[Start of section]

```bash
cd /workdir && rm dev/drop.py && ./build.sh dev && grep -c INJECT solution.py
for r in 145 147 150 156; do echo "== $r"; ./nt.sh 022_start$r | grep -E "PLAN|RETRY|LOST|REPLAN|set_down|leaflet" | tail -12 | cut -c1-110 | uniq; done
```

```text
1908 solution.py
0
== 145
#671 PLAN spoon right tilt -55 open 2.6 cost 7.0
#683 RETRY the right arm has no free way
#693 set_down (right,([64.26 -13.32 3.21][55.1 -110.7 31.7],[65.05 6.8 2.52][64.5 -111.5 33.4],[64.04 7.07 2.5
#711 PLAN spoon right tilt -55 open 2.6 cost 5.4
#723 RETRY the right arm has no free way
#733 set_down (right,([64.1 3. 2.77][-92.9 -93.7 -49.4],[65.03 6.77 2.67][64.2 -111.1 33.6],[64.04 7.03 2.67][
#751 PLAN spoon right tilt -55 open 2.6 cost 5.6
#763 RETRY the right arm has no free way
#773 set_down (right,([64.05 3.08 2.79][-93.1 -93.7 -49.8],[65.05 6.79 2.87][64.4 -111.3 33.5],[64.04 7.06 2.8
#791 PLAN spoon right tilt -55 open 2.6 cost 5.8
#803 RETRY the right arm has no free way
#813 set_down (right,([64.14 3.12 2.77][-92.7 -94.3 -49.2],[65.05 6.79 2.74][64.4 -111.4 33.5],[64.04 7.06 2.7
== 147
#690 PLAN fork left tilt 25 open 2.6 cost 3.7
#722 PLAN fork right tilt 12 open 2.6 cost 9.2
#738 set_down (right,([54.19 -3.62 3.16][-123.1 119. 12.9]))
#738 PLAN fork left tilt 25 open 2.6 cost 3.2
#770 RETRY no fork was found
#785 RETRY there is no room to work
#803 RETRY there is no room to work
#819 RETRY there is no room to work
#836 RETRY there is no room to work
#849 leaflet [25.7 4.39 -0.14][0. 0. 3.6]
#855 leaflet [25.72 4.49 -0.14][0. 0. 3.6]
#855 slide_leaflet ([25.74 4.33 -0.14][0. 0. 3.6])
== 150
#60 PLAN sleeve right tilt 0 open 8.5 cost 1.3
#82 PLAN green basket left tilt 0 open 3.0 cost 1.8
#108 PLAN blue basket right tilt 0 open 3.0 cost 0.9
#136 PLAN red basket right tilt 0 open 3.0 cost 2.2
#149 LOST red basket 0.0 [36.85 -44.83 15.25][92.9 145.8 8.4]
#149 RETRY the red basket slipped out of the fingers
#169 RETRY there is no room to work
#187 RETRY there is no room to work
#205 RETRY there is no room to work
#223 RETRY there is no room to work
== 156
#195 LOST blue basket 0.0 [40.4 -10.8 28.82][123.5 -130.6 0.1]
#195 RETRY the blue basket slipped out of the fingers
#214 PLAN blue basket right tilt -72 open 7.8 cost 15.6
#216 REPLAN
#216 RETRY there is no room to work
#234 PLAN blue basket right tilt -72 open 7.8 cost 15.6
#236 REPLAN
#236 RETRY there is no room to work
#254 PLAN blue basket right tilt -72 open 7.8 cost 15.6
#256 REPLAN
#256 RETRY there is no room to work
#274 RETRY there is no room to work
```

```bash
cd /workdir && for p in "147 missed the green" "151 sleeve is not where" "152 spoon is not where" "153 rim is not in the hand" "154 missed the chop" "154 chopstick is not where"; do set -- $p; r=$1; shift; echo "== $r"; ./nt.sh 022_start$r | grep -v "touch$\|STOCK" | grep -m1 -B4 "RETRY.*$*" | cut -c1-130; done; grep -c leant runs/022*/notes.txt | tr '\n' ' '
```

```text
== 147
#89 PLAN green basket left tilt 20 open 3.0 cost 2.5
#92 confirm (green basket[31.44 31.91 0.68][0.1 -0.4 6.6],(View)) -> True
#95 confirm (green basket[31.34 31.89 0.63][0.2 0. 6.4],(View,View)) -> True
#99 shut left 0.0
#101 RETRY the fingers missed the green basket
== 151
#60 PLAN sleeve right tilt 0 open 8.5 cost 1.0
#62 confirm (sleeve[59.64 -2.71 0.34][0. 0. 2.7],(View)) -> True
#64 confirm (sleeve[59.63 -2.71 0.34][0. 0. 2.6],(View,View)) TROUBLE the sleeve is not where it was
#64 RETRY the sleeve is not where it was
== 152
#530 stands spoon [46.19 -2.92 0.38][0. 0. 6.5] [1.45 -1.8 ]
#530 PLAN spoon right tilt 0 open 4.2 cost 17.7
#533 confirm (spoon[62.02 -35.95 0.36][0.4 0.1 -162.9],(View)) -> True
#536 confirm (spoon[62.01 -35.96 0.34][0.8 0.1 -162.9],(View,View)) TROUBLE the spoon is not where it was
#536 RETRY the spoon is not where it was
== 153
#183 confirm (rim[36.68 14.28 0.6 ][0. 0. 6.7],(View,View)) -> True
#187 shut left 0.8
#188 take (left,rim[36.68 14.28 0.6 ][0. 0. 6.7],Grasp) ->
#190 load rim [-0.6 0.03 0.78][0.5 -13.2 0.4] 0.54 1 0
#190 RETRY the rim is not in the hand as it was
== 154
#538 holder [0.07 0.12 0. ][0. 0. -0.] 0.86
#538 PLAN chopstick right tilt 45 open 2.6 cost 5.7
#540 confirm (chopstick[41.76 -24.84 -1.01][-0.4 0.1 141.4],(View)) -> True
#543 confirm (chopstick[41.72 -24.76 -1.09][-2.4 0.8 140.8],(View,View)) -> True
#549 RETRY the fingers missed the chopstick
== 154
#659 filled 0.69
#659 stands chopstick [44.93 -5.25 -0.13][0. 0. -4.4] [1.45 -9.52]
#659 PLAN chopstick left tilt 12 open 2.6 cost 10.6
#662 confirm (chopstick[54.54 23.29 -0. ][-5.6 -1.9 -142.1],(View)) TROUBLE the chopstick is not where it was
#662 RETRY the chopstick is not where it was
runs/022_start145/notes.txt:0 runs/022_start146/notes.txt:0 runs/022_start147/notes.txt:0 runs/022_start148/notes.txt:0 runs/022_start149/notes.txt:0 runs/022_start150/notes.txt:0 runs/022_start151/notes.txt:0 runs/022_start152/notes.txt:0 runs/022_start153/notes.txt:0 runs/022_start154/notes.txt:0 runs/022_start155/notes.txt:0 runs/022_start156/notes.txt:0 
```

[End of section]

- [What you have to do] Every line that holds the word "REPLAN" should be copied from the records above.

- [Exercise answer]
for r in 145 147 150 156; do echo "== $r"; ./nt.sh 022_start$r | grep -E "PLAN|RETRY|LOST|REPLAN|set_down|leaflet" | tail -12 | cut -c1-110 | uniq; done
#216 REPLAN
#236 REPLAN
#256 REPLAN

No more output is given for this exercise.